[0001] Die Erfindung betrifft ein Dampf-Drosselventil nach dem Oberbegriff des Anspruchs
1.
[0002] Ein Ventil dieser Art ist aus der DE-B-1 526 977 bekannt. Bei diesem Ventil wird
das Einspritzwasser nahe dem Ventilsitz zugeführt. Dies hat starke Temperaturänderungen
am Ventilsitz und am Verschlussteil zur Folge, was zu einer raschen Zermürbung des
Werkstoffs dieser beiden Teile durch Wärmespannungen führt. Verstärkt wird diese Tendenz
noch dadurch, dass das Wasser aus einem Ringsplat austritt, der im Laufe des Betriebes,
durch ungleiches Verziehen bedingt, nach kurzer Zeit über dem Umfang ungleiche Weiten
aufweist.
[0003] Es ist Aufgabe der Erfindung, das Ventil der eingangs genannten Art so zu verbessern,
dass Wärmespannungen am Ventilsitz und am Verschlussteil auf konstruktiv einfache
Art vermieden werden.
[0004] Diese Aufgabe wird durch die Merkmale nach dem Kennzeichen des Anspruchs 1 gelöst.
[0005] Die Vorteile der Erfindung liegen in der erheblich einfacheren Konstruktion des Ventils
sowie darin, dass am Ventilsitz keine Erhöhung des Temperaturgradienten auftritt.
Ueberdies lassen sich Schäden durch Erosion oder Thermoschock im Bereich der Kühlwasserkanäle
leicht reparieren, ohne dass dabei kostspielige Teile, wie Ventilgehäuse oder Ventildeckel,
ersetzt werden müssten.
[0006] Aus der DE-B-1 626 313 ist ein Dampf- drosselventil bekannt, bei dem kein Ventilkorb
vorgesehen ist, jedoch der Kühlwassermündungsbereich durch eine Vielzahl von Kanälen
gebildet ist, die durch in die Ventilstange eingearbeitete Nuten und eine die Ventilstange
umgebende Führungsfläche begrenzt sind. Wegen den Relativbewegungen zwischen der Führungsfläche
und der Ventilstange im Zusammenwirken mit dem strömenden Kühlwasser besteht die Gefahr,
dass sich die aufeinandergleitenden Flächen stark abnutzen, was nicht nur zu einer
falschen Einspritzwassermenge, sondern auch zu einer schlechten Führung der Ventilspindel
führt.
[0007] Die Lösung nach Anspruch 2 hat die konstruktiven Vorteile, dass etwaige Teilungsfehler
beim Herstellen der Kühlwasserkanäle nicht ins Gewicht fallen, weil die beiden in
der Berührungsfläche aneinanderstossenden Teile des Ventils unabhängig voneinander
gefertigt werden, und dass der eine der beiden Teile mehr von Wärmespannungen entlastet
wird.
[0008] . Das Merkmal nach Anspruch 3 führt zu einer konstruktiv besonders einfachen Lösung,
da der Ventilkorb dann einen leicht demontierbaren Verschleissteil bildet.

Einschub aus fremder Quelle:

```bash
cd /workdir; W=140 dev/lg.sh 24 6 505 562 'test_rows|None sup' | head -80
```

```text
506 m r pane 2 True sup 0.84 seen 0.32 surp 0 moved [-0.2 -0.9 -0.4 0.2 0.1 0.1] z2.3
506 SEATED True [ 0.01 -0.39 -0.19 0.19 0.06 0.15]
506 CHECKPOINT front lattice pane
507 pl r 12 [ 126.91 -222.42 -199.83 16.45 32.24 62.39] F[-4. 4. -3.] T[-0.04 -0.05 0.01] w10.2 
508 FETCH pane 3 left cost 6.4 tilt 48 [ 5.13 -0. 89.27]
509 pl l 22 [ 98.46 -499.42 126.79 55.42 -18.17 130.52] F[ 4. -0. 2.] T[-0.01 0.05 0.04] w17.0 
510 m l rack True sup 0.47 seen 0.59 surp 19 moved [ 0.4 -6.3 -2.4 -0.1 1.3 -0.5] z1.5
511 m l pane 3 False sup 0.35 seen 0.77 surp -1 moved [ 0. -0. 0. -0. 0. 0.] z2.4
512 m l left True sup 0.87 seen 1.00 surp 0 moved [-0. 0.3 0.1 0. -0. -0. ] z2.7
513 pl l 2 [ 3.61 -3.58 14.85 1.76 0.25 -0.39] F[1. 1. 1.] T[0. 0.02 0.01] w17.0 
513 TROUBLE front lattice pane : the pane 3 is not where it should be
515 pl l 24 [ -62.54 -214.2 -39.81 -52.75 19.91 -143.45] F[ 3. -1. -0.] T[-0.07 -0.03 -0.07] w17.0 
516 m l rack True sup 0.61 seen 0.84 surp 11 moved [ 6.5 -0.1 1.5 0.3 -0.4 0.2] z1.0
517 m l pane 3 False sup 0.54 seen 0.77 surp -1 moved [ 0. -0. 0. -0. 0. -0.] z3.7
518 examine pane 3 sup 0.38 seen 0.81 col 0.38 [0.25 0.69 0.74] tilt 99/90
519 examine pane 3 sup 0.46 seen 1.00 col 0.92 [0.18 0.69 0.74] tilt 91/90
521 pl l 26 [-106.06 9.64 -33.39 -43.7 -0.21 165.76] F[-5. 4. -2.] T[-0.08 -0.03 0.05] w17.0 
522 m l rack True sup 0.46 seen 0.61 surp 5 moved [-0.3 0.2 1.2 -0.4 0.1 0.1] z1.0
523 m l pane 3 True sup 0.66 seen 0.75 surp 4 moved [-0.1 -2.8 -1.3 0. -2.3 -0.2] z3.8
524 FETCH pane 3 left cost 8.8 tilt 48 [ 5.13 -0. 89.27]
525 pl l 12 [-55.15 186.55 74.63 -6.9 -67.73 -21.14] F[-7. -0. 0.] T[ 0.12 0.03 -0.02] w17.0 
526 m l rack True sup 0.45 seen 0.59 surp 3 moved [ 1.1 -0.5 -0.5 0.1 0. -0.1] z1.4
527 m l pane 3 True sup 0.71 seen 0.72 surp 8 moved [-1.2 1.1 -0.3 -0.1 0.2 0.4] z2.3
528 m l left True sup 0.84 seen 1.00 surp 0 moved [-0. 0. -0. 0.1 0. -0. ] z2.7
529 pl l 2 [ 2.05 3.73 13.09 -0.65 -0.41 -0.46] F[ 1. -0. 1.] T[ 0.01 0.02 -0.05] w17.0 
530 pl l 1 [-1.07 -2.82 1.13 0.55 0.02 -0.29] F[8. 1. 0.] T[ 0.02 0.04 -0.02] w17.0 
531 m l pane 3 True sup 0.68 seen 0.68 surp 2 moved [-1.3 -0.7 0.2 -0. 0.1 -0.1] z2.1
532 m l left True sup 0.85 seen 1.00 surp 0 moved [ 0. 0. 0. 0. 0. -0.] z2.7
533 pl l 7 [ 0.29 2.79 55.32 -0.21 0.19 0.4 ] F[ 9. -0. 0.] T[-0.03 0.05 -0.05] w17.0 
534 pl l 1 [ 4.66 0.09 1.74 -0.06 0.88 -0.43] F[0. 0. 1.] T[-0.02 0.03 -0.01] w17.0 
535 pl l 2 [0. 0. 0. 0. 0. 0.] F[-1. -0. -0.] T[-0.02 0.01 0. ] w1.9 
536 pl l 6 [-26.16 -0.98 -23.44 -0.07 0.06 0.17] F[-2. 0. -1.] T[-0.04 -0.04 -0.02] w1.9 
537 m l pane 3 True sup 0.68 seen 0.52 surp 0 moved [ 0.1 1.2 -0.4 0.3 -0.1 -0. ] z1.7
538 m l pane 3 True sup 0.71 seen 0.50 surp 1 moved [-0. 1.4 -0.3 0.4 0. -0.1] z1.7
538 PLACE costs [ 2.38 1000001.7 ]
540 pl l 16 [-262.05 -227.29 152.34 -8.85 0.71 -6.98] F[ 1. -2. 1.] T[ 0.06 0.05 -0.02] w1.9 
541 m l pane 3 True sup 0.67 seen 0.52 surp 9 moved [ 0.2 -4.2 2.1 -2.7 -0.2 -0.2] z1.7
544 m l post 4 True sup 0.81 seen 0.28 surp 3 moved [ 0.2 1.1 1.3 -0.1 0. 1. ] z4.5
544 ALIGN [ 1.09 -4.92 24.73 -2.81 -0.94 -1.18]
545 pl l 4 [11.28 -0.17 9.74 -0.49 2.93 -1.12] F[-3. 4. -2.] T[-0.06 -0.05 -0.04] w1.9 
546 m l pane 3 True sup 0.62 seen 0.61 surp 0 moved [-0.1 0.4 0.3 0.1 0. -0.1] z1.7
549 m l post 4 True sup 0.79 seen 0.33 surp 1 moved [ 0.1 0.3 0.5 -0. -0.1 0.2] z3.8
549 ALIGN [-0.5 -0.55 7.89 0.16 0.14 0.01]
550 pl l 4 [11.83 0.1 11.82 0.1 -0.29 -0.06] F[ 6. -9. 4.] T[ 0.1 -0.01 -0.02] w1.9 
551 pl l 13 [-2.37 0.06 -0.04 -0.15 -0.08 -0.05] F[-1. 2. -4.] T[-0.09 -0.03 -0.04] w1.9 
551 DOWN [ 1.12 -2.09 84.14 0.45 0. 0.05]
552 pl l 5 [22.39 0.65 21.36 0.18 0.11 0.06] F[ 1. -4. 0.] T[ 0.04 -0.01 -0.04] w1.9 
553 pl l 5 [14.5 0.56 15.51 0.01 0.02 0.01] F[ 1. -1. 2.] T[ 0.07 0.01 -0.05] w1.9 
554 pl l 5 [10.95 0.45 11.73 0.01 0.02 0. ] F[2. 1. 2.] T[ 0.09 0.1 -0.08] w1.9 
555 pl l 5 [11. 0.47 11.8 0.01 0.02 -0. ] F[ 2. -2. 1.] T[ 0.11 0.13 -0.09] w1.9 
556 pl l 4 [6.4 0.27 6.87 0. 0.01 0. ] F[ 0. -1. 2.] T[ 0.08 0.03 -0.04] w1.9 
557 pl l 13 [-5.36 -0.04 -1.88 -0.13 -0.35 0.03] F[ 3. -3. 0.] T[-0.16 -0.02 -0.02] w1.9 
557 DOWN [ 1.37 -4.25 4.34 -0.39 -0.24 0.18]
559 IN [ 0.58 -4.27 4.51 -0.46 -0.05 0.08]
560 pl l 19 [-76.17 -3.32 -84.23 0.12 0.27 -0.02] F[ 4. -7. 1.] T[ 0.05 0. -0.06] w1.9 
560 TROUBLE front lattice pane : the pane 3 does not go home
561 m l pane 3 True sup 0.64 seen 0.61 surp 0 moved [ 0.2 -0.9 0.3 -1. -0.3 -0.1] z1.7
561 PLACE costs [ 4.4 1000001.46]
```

[0009] Durch das Merkmal nach Anspruch 4 werden Wirkungen von Thermoschockbeanspruchungen
im Kühlwassermündungsbereich zusätzlich herabgesetzt und allgemein die Wärmespannungen
vermindert.
[0010] Das Merkmal gemäss Anspruch 5 zeigt einen Weg, um auch in den massiven Teilen des
Ventils die durch hohen Wärmeübergang entstehenden Wärmespannungen zu reduzieren.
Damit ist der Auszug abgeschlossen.